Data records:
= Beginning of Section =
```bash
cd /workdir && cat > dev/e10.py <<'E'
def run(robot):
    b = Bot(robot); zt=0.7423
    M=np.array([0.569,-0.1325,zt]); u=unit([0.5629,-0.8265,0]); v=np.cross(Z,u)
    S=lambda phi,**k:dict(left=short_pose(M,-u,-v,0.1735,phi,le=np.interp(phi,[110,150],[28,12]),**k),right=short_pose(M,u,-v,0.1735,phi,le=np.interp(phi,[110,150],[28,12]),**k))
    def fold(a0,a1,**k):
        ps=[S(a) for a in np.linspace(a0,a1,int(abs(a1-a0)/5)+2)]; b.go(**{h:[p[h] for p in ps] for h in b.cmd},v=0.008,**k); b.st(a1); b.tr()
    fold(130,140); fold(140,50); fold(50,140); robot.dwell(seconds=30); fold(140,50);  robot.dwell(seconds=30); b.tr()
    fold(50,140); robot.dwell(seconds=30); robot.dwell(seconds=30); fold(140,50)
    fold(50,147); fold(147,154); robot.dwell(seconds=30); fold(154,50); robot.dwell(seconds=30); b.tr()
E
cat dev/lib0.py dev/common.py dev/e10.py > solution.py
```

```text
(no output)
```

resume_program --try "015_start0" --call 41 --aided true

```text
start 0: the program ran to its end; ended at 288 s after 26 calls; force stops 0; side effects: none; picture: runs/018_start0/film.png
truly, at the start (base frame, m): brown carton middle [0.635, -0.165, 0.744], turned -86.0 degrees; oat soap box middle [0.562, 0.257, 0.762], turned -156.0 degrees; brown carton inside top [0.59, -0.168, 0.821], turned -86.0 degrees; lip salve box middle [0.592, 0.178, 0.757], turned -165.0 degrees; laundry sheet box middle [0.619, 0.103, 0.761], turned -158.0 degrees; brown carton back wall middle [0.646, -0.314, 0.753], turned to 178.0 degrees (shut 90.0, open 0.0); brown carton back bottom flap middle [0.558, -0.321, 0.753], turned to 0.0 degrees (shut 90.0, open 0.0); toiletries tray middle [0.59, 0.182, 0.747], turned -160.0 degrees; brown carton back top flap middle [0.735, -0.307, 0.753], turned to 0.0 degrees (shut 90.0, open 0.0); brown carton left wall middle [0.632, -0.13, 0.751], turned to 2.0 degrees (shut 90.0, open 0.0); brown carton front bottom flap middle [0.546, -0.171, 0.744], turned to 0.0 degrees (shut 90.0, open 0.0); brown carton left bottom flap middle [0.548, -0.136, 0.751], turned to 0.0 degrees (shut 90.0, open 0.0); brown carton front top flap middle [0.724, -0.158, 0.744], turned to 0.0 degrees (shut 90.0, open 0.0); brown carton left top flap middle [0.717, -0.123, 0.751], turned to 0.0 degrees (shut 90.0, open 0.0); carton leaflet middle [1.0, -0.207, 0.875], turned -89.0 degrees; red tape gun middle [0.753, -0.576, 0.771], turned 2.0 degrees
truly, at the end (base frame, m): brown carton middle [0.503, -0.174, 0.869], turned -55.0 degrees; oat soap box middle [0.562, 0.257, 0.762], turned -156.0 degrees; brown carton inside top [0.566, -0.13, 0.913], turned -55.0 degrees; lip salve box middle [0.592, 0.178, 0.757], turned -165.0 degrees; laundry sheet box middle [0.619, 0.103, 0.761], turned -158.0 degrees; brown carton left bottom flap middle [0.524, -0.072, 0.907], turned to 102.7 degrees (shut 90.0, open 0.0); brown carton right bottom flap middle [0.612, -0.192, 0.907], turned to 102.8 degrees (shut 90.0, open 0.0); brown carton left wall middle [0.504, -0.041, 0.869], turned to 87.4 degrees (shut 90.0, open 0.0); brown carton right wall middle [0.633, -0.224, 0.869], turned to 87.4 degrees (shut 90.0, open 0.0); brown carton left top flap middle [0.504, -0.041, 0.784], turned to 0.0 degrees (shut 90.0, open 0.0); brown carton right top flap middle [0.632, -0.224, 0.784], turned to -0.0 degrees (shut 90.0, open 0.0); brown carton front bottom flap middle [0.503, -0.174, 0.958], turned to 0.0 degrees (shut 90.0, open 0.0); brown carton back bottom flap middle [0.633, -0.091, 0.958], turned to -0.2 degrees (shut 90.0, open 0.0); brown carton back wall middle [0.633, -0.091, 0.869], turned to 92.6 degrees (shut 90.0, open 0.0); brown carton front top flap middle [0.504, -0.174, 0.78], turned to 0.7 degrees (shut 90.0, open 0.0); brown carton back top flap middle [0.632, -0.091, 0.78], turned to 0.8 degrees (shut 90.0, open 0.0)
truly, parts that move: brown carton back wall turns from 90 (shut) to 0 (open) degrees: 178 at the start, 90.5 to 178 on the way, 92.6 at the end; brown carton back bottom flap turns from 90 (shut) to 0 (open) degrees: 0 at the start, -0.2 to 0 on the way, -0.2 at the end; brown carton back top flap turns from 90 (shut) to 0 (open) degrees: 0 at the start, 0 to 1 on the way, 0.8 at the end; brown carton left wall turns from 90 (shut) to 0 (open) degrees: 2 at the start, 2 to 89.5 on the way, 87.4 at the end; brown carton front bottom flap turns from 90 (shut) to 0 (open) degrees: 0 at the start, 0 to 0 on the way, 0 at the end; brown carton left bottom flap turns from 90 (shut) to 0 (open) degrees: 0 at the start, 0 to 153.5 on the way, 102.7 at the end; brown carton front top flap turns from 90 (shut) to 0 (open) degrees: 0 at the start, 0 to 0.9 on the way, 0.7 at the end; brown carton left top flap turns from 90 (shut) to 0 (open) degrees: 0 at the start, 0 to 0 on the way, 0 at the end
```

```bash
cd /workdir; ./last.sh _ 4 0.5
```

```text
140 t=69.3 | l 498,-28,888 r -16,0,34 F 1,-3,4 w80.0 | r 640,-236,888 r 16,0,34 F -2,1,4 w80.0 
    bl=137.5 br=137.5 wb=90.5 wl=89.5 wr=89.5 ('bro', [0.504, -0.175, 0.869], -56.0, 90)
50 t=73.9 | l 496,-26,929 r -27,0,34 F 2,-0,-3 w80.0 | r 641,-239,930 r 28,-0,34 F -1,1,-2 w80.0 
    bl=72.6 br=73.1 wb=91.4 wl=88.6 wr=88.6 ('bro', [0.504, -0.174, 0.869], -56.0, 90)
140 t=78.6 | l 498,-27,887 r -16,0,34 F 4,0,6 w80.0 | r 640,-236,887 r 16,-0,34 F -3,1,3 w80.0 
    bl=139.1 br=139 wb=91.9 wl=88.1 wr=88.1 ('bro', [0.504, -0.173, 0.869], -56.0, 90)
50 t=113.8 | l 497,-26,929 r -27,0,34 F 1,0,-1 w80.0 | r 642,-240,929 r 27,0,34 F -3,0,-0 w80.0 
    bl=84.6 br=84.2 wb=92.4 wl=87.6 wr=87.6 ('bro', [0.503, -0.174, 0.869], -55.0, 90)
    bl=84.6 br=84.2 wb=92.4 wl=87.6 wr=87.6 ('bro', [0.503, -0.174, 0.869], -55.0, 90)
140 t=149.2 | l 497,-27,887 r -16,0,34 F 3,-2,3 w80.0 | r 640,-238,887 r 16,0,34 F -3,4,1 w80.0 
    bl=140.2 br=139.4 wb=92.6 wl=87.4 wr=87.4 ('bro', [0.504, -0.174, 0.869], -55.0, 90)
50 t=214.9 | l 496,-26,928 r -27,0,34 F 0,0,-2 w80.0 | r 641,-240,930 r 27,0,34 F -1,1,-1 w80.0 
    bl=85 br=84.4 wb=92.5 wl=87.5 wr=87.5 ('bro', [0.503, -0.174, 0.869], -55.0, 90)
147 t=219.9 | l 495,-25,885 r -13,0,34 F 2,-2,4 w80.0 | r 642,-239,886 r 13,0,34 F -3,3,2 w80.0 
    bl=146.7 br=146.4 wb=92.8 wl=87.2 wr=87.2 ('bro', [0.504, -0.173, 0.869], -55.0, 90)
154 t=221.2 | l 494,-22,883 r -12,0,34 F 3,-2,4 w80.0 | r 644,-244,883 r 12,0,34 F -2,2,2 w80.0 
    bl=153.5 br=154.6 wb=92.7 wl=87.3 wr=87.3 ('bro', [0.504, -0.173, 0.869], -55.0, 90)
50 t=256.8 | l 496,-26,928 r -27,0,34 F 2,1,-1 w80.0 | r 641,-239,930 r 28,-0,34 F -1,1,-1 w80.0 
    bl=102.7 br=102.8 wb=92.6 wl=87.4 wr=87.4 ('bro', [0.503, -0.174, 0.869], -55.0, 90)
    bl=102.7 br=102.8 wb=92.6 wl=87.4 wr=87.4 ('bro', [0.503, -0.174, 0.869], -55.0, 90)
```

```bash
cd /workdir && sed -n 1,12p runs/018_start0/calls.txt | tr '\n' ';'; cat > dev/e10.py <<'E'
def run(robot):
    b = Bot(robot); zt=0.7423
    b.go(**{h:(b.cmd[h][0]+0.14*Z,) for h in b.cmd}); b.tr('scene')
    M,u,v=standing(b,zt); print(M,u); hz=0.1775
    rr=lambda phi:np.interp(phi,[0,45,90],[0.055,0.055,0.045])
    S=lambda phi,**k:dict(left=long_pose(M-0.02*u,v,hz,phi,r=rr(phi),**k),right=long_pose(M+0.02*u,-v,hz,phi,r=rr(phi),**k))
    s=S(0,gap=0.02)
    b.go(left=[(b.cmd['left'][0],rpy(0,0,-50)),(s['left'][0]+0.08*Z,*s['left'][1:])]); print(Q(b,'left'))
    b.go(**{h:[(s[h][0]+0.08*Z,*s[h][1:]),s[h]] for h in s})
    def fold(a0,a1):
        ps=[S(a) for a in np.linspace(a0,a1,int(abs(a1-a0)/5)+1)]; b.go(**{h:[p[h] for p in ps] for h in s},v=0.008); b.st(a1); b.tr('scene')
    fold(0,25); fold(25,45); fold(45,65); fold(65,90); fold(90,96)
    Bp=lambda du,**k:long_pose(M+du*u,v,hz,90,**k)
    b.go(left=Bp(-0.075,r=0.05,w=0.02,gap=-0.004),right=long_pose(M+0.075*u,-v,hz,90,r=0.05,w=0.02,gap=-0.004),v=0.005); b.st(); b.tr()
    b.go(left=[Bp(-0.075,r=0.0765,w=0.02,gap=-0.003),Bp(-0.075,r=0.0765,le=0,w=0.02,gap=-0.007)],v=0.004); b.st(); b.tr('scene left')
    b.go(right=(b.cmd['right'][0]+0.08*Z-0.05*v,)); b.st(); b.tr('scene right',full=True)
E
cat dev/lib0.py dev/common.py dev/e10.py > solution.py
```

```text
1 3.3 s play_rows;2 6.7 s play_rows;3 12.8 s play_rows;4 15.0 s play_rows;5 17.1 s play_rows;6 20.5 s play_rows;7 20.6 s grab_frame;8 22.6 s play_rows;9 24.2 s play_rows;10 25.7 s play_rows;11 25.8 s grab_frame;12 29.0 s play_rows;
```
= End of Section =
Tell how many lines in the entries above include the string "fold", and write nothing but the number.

6